Wednesday, February 17, 2010

Mendengar

Oleh Udo Z. Karzi

"Dalam keheningan, kita bisa mendengar dan didengar." (Subcomandante Marcos)

DUNIA ini penuh keberengsekan. Dalam berbagai kesempatan kita merasa perlu memaki, berteriak-teriak, mengkritik, atau minimal memberikan saran. Terlalu banyak yang tidak ideal--apalagi kalau ukuran yang dipakai adalah pemikiran kita sendiri.

Masalahnya, kita lupa. Orang lain boleh saja lebih pintar dari kita. Mereka punya argumen yang logis untuk berbuat di luar kelaziman. Setiap orang punya self defense mechanism di dalam dirinya.

Okelah, kritik kita benar. Tapi, tetap saja akan melawan sampai titik ludah penghabisan. Soalnya, tidak seorang pun senang dikritik. Mungkin secara lisan dia akan bilang, "Senang sekali dengan masukan Anda," tetapi dalam hatinya sebenarnya ngedumel, "Ini orang sok tahu bener ya!"

Dunia ini terlalu besar untuk ikut aturan main kita. Ada banyak cara dan jalan yang boleh dipilih oleh siapa pun. Ya, itulah perbedaan yang harus kita hormati tanpa harus mempertegas perbedaan itu karena sesungguhnya kita juga memiliki banyak persamaan. Cara menemukannya adalah dengan jalan mendengarkan.

MENDENGAR. Apa pula sulitnya. Itu kan cuma rutinitas saja. Tapi, jangan anggap remeh mendengar. Mendengar bukan sekadar menangkap suara. Mendengar adalah sebuah proses menciptakan harmoni.
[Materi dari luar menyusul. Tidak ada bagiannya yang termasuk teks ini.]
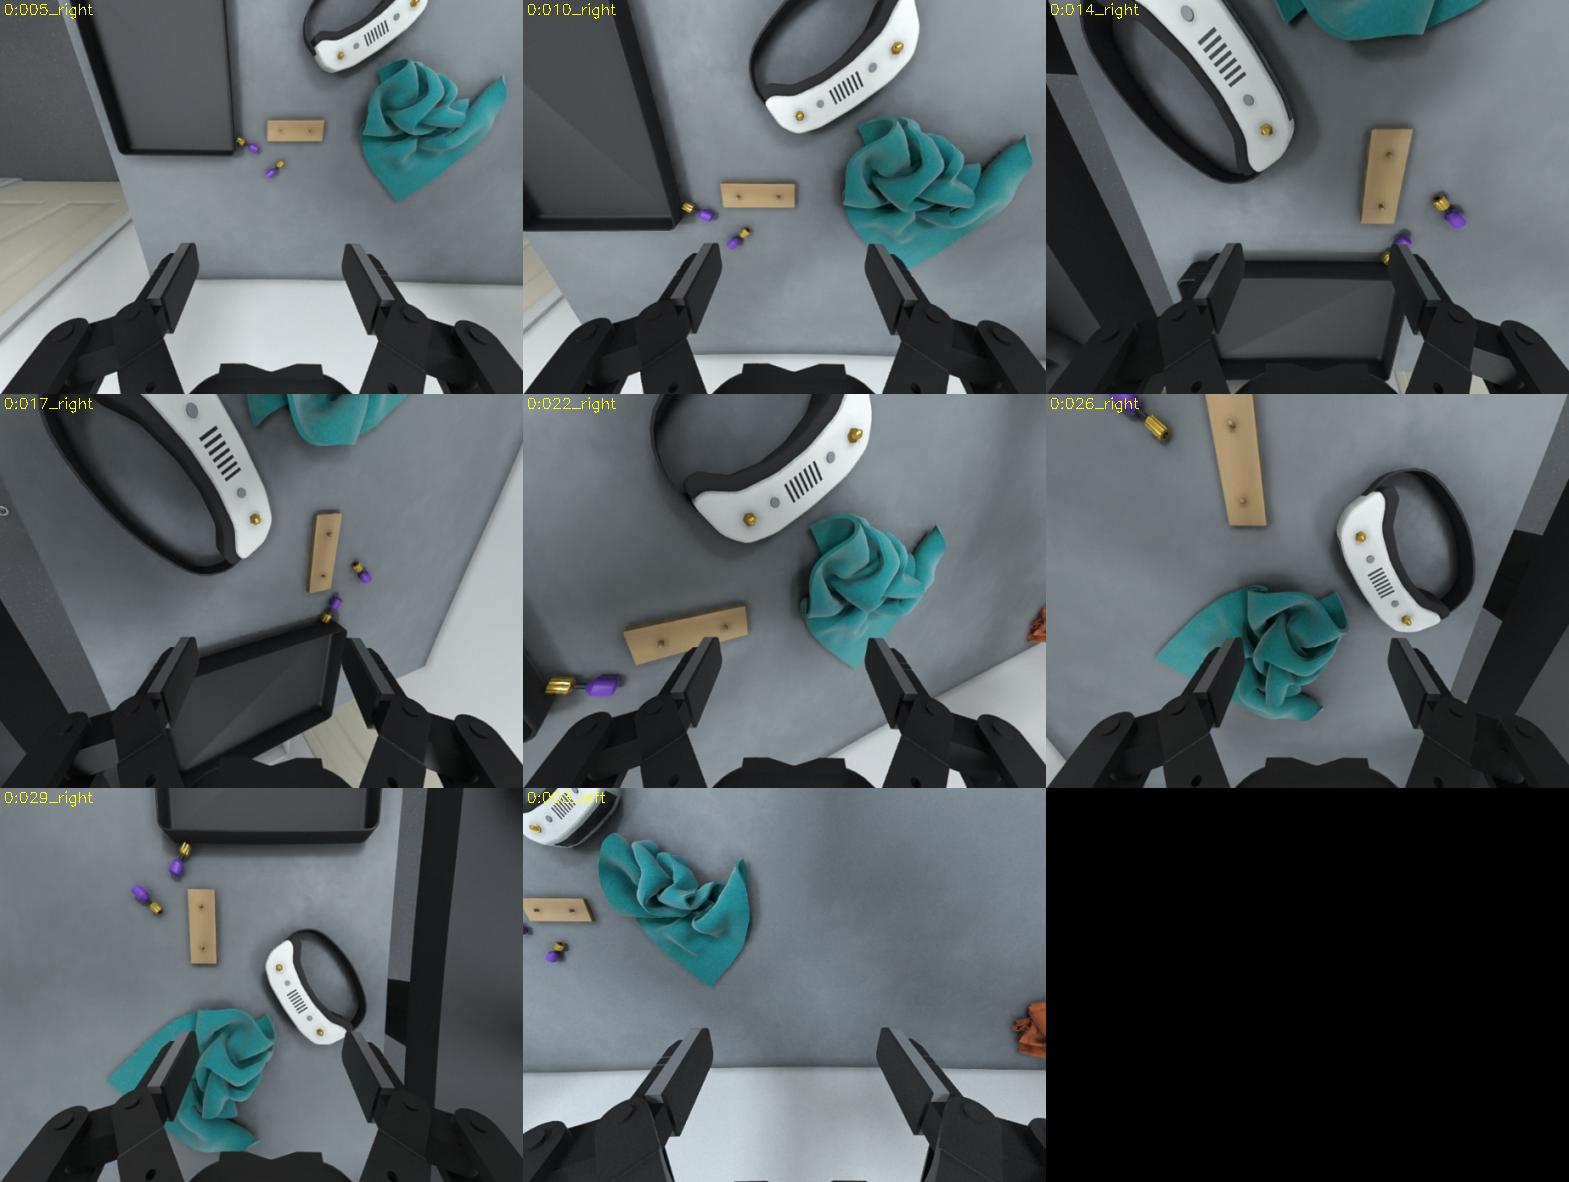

Sebuah proses panjang yang butuh peruntuhan ego secara simultan, tidak sekadar pergi meninggalkannya setelah semuanya usai.

Mendengar adalah seni bagaimana melegakan setiap hati. "Mari kita saling mendengar agar bisa saling mengerti," begitu bunyi salah satu komunike gerakan Zapatista di Meksiko. Bila kita saling mendengar, tak bakal ada penindasan. Kematian rasa terjadi karena kita ogah mendengar. Ketulian kita menyebabkan kita tak mengerti dan tak memahami orang lain.

Mendengarkan adalah suatu proses yang menentukan, apakah hubungan akan berlanjut secara efektif dengan orang lain atau tidak. Ini memerlukan kekuatan emosional. Mendengarkan memerlukan kesabaran, keterbukaan, dan keinginan untuk mengerti perasaan orang lain. Tentu saja, untuk mencapai pola ideal seperti ini diperlukan proses ke lapangan dada yang harus dilakukan dan dipelajari terus-menerus hingga menjadi bagian yang tidak terpisahkan dari keseharian.

Bentrok atau kekerasan yang memakan korban terjadi karena para pihak mengabaikan sikap mengalah dan mau mendengarkan apa satu sama lain. Padahal, tindakan mendengarkan ini memiliki kekuatan emosional yang mampu meredam ketegangan. Namun, mereka mengabaikannya. Akibatnya, terjadilah apa yang seharusnya tidak perlu terjadi.